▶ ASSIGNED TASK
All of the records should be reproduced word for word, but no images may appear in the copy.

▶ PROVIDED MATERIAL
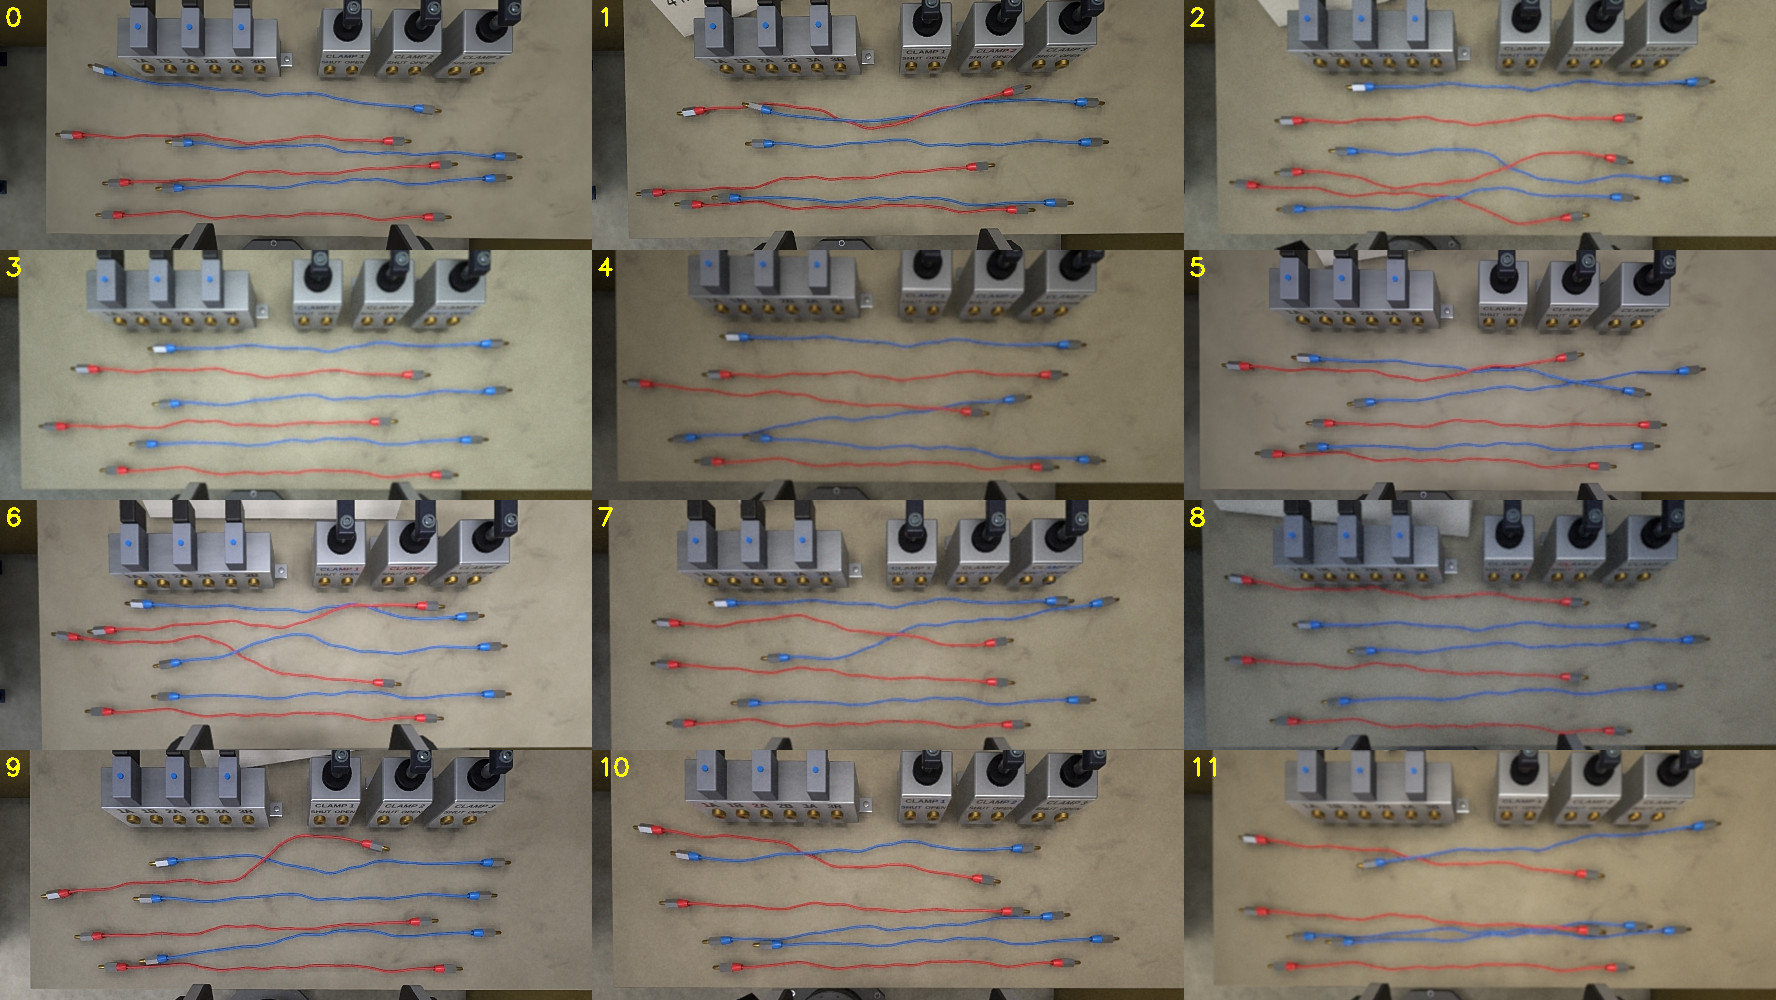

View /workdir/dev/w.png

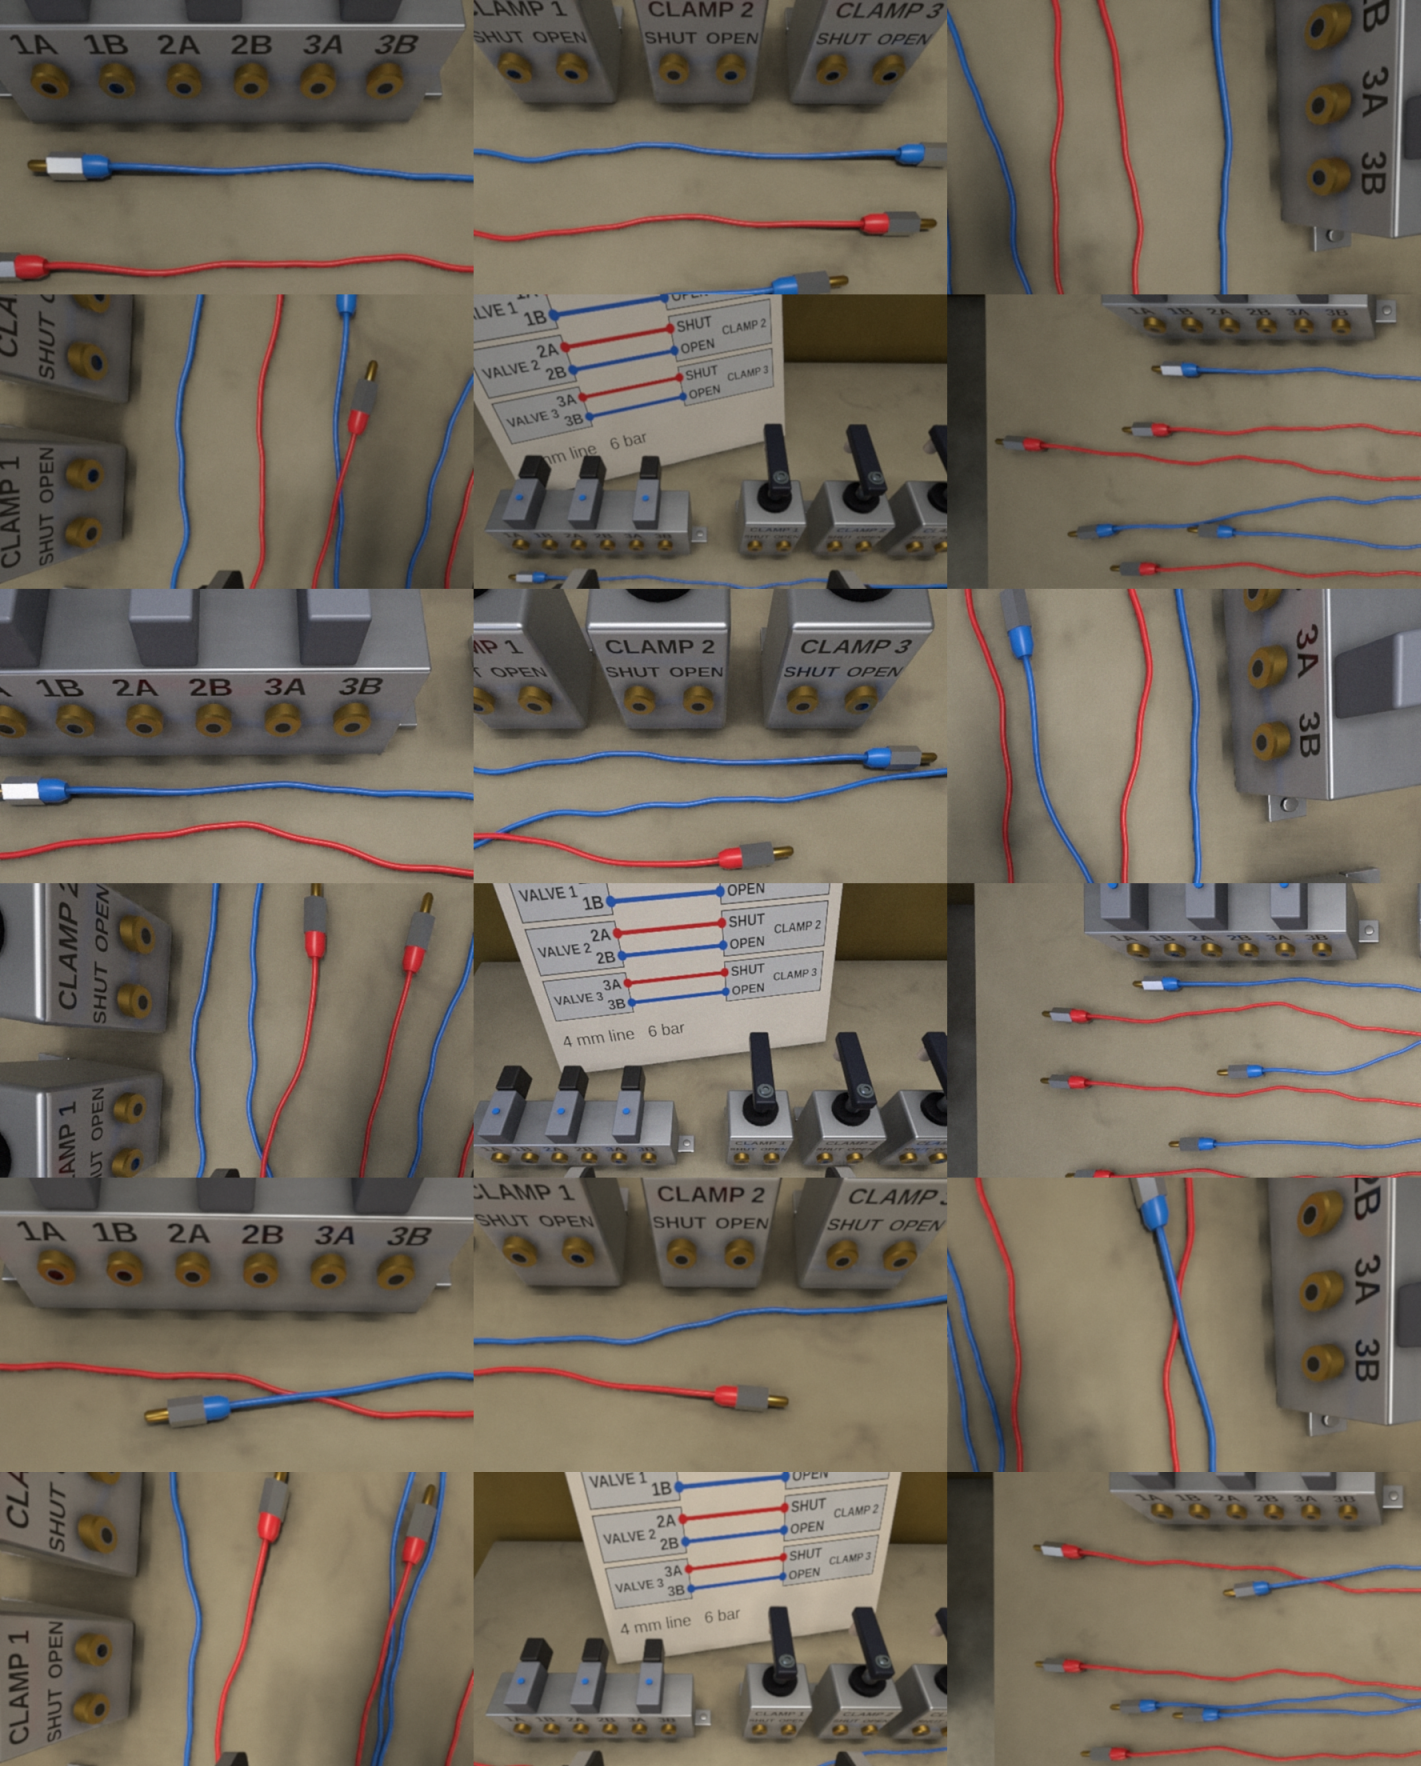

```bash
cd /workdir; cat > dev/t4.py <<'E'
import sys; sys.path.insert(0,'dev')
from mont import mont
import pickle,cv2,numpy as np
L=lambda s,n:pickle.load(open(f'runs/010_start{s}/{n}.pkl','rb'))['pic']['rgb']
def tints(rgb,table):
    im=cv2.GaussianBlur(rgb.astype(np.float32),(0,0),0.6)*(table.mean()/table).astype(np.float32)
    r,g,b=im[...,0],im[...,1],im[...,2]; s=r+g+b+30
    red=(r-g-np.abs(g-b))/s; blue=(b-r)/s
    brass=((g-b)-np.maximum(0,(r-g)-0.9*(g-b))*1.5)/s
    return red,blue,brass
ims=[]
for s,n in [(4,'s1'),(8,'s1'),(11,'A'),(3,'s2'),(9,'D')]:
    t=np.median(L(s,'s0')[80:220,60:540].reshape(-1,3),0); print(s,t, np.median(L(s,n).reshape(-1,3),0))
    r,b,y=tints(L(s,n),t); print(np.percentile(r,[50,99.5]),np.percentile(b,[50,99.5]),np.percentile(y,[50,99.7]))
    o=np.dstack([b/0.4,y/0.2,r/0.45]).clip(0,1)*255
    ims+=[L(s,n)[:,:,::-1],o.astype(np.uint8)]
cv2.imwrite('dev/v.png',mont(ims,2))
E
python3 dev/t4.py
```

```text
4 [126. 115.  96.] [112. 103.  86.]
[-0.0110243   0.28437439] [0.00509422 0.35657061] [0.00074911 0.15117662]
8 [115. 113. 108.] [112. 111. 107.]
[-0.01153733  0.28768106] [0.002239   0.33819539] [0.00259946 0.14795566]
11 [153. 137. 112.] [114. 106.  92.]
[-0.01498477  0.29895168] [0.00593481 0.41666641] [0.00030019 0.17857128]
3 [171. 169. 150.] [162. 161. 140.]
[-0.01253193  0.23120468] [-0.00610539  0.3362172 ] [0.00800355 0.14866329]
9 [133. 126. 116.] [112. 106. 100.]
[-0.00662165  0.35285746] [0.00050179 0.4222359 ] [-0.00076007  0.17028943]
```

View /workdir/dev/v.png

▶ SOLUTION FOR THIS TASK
View /workdir/dev/w.png


```bash
cd /workdir; cat > dev/t4.py <<'E'
import sys; sys.path.insert(0,'dev')
from mont import mont
import pickle,cv2,numpy as np
L=lambda s,n:pickle.load(open(f'runs/010_start{s}/{n}.pkl','rb'))['pic']['rgb']
def tints(rgb,table):
    im=cv2.GaussianBlur(rgb.astype(np.float32),(0,0),0.6)*(table.mean()/table).astype(np.float32)
    r,g,b=im[...,0],im[...,1],im[...,2]; s=r+g+b+30
    red=(r-g-np.abs(g-b))/s; blue=(b-r)/s
    brass=((g-b)-np.maximum(0,(r-g)-0.9*(g-b))*1.5)/s
    return red,blue,brass
ims=[]
for s,n in [(4,'s1'),(8,'s1'),(11,'A'),(3,'s2'),(9,'D')]:
    t=np.median(L(s,'s0')[80:220,60:540].reshape(-1,3),0); print(s,t, np.median(L(s,n).reshape(-1,3),0))
    r,b,y=tints(L(s,n),t); print(np.percentile(r,[50,99.5]),np.percentile(b,[50,99.5]),np.percentile(y,[50,99.7]))
    o=np.dstack([b/0.4,y/0.2,r/0.45]).clip(0,1)*255
    ims+=[L(s,n)[:,:,::-1],o.astype(np.uint8)]
cv2.imwrite('dev/v.png',mont(ims,2))
E
python3 dev/t4.py
```

```text
4 [126. 115.  96.] [112. 103.  86.]
[-0.0110243   0.28437439] [0.00509422 0.35657061] [0.00074911 0.15117662]
8 [115. 113. 108.] [112. 111. 107.]
[-0.01153733  0.28768106] [0.002239   0.33819539] [0.00259946 0.14795566]
11 [153. 137. 112.] [114. 106.  92.]
[-0.01498477  0.29895168] [0.00593481 0.41666641] [0.00030019 0.17857128]
3 [171. 169. 150.] [162. 161. 140.]
[-0.01253193  0.23120468] [-0.00610539  0.3362172 ] [0.00800355 0.14866329]
9 [133. 126. 116.] [112. 106. 100.]
[-0.00662165  0.35285746] [0.00050179 0.4222359 ] [-0.00076007  0.17028943]
```

View /workdir/dev/v.png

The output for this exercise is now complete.